Cela n'empêche pas Aubry de pavoiser. " Les engagements financiers pris lors du vote de la loi ont été tenus et même dépassés, (...) grâce à un effort financier de l'Etat de 42 milliards de francs en trois ans ", proclame-t-elle.

Près de la moitié des crédits (20 milliards) sont consacrés à " l'emploi ". Sous les appellations " Nouveaux départs " et " programme Trace ", il n'y a rien de très nouveau. Des personnes depuis longtemps au chômage et des jeunes de 16 à 25 ans en difficulté sont convoqués à des entretiens pour les inciter à rechercher du travail, même s'il s'agit d'emplois au rabais ou précaires tels que les contrats emplois solidarité, ainsi que les contrats de qualification que le gouvernement a décidé d'étendre aux adultes. Le financement de ces contrats est inscrit dans le budget de " lutte contre les exclusions ", y compris les contrats de qualification pour lesquels l'Etat verse une prime en fonction de l'ancienneté du chômage et exonère l'employeur de cotisation de Sécurité sociale jusqu'au niveau du Smic. De l'argent public est donc versé dans la poche des patrons, au nom de la lutte contre l'exclusion bien sûr !

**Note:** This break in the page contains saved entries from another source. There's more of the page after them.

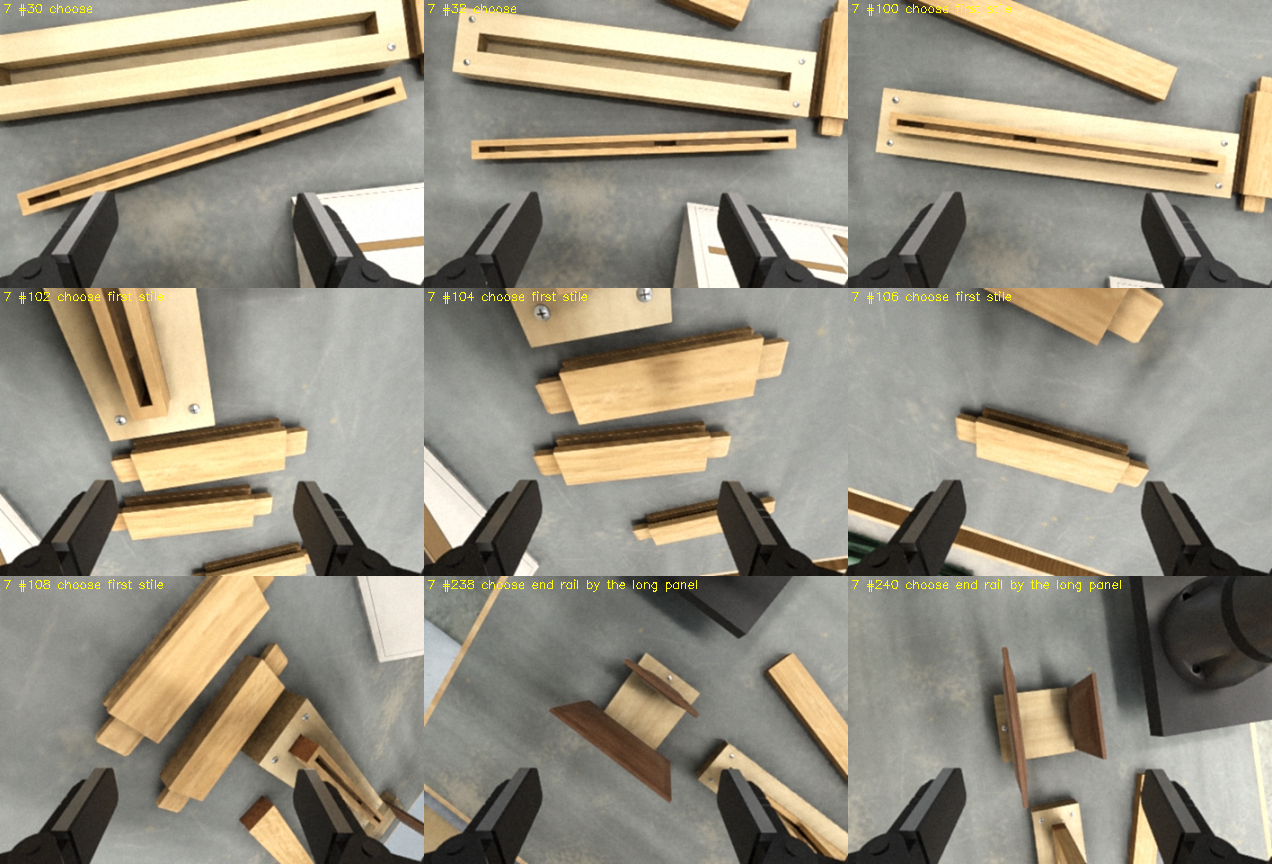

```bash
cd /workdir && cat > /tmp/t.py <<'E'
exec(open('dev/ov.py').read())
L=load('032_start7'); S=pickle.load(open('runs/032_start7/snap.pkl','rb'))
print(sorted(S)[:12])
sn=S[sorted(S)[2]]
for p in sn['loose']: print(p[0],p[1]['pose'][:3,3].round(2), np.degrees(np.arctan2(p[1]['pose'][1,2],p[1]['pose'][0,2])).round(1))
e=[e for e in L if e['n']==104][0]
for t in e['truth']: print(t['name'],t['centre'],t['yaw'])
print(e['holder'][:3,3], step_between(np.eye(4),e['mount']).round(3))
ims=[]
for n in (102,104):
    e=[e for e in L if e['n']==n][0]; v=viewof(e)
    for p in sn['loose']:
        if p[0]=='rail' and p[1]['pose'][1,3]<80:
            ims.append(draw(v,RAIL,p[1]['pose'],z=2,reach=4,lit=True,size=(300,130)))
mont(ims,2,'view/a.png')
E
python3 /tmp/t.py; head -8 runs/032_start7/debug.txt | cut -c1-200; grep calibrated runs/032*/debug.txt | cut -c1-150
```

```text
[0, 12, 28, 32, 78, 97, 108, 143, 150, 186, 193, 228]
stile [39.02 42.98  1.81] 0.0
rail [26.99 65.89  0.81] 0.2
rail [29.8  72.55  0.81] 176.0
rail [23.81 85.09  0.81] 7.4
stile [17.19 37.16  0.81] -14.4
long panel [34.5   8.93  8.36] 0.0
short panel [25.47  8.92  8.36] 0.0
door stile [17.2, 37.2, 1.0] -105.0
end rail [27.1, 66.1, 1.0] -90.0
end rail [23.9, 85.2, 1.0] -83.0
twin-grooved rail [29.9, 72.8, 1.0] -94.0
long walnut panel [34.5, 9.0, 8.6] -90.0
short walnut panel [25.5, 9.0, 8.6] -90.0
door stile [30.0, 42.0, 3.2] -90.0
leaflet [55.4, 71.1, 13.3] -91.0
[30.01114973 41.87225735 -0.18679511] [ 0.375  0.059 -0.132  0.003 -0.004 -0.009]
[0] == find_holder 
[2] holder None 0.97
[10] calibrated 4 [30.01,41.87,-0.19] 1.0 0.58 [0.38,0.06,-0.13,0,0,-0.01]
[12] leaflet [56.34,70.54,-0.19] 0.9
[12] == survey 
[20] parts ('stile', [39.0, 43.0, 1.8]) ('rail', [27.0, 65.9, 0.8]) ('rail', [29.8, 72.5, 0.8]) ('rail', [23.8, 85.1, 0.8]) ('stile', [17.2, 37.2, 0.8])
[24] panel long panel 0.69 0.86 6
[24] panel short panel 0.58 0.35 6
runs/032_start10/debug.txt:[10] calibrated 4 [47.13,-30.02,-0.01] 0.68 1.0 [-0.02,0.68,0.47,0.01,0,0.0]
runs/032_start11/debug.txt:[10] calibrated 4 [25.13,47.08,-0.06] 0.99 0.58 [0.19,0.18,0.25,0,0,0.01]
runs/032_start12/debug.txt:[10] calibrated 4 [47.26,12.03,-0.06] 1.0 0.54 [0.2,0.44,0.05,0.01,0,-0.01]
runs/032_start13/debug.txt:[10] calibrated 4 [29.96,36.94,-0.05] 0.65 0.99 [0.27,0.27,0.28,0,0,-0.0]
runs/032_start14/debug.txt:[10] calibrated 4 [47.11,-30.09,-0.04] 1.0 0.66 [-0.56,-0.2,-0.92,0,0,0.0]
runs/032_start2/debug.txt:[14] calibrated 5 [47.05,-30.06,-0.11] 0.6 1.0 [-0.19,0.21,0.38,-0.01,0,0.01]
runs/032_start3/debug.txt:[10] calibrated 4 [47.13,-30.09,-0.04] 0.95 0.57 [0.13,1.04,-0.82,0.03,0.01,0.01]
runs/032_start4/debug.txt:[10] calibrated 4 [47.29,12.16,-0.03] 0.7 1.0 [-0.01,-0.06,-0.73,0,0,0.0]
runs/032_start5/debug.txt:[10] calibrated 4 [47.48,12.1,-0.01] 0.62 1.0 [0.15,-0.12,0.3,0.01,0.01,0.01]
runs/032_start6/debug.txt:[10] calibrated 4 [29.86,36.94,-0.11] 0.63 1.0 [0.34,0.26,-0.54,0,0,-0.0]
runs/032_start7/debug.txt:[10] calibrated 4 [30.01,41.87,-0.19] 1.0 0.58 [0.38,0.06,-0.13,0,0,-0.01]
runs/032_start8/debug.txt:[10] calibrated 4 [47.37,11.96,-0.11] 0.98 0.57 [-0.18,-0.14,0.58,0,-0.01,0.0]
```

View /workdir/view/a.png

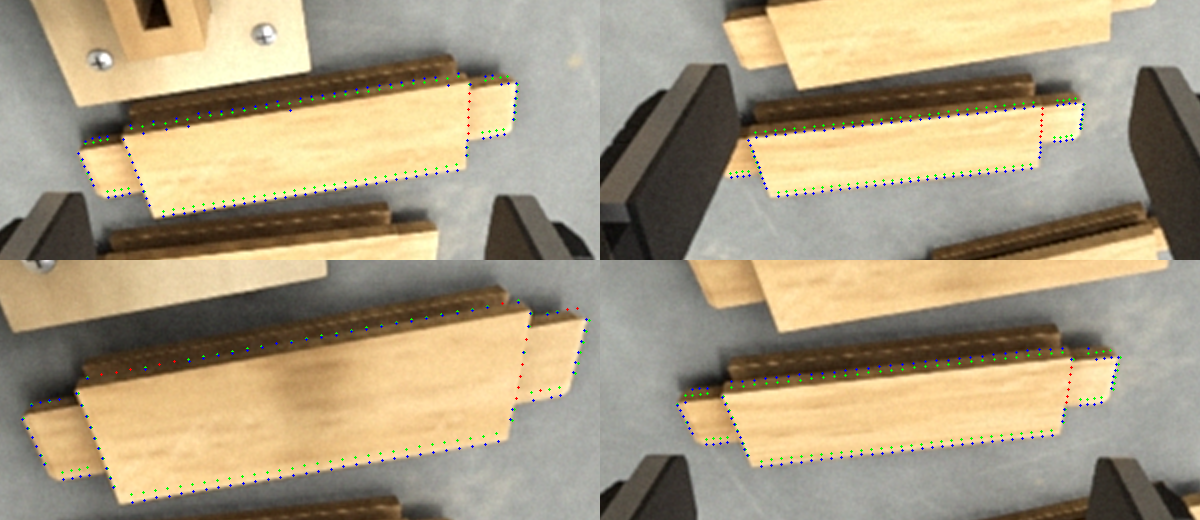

Il est difficile de connaître la part du budget de " lutte contre l'exclusion " qui bénéficiera aux plus pauvres. Huit milliards (toujours sur trois ans) sont destinés à " l'action sociale et la revalorisation des minima sociaux ". Cela peut faire riche, mais le minimum vieillesse, par exemple, est passé de 3 540 francs à 3 575 francs par mois en janvier dernier : les déclarations de victoire d'Aubry sont ainsi ramenées à de plus justes proportions.

La mise en place de la CMU (couverture maladie universelle), constitue certes un progrès... pour ceux qui en bénéficient. Selon Martine Aubry, " le nombre de personnes couvertes par la CMU complémentaire, 4,5 millions à la rentrée 2000, est déjà supérieur de 1,8 million à celui des bénéficiaires de l'ancienne aide médicale ". Aubry oublie simplement de rappeler que les personnes qui touchent le minimum vieillesse ou l'allocation d'adulte handicapé ne peuvent pas bénéficier du remboursement à 100 %, car elles sont considérées comme pas assez pauvres ! Le gouvernement a en effet institué un plafond de 3 500 francs par mois, juste en dessous du montant de ces allocations, pourtant bien insuffisantes pour vivre.

Un tel couperet continue d'être critiqué par des associations d'aide à la population en difficulté, avec lesquelles le gouvernement prétend mener la concertation. Selon " Médecins du monde ", si le seuil de pauvreté était relevé à 3 800 francs, deux millions de personnes supplémentaires bénéficieraient d'une prise en charge complète.

En fait il faudrait bien autre chose qu'un saupoudrage des aides parcimonieuses de l'Etat pour en finir avec la misère et l'exclusion qui se sont étendues à des millions de personnes. Il faudrait prendre sur les profits pour éradiquer le chômage, augmenter substantiellement les salaires et, bien sûr, les minima sociaux, embaucher dans les hôpitaux, les écoles, pour des services publics réellement capables de faire face aux besoins, embaucher massivement pour construire les logements nécessaires, etc. Ce ne sont ni les capitaux ni les bras qui manquent. Il faudrait seulement empêcher une minorité de profiteurs qui accaparent l'essentiel des richesses produites de continuer à nuire à toute la société.

Mais ce n'est pas le gouvernement Jospin qui s'attaquera à cette tâche.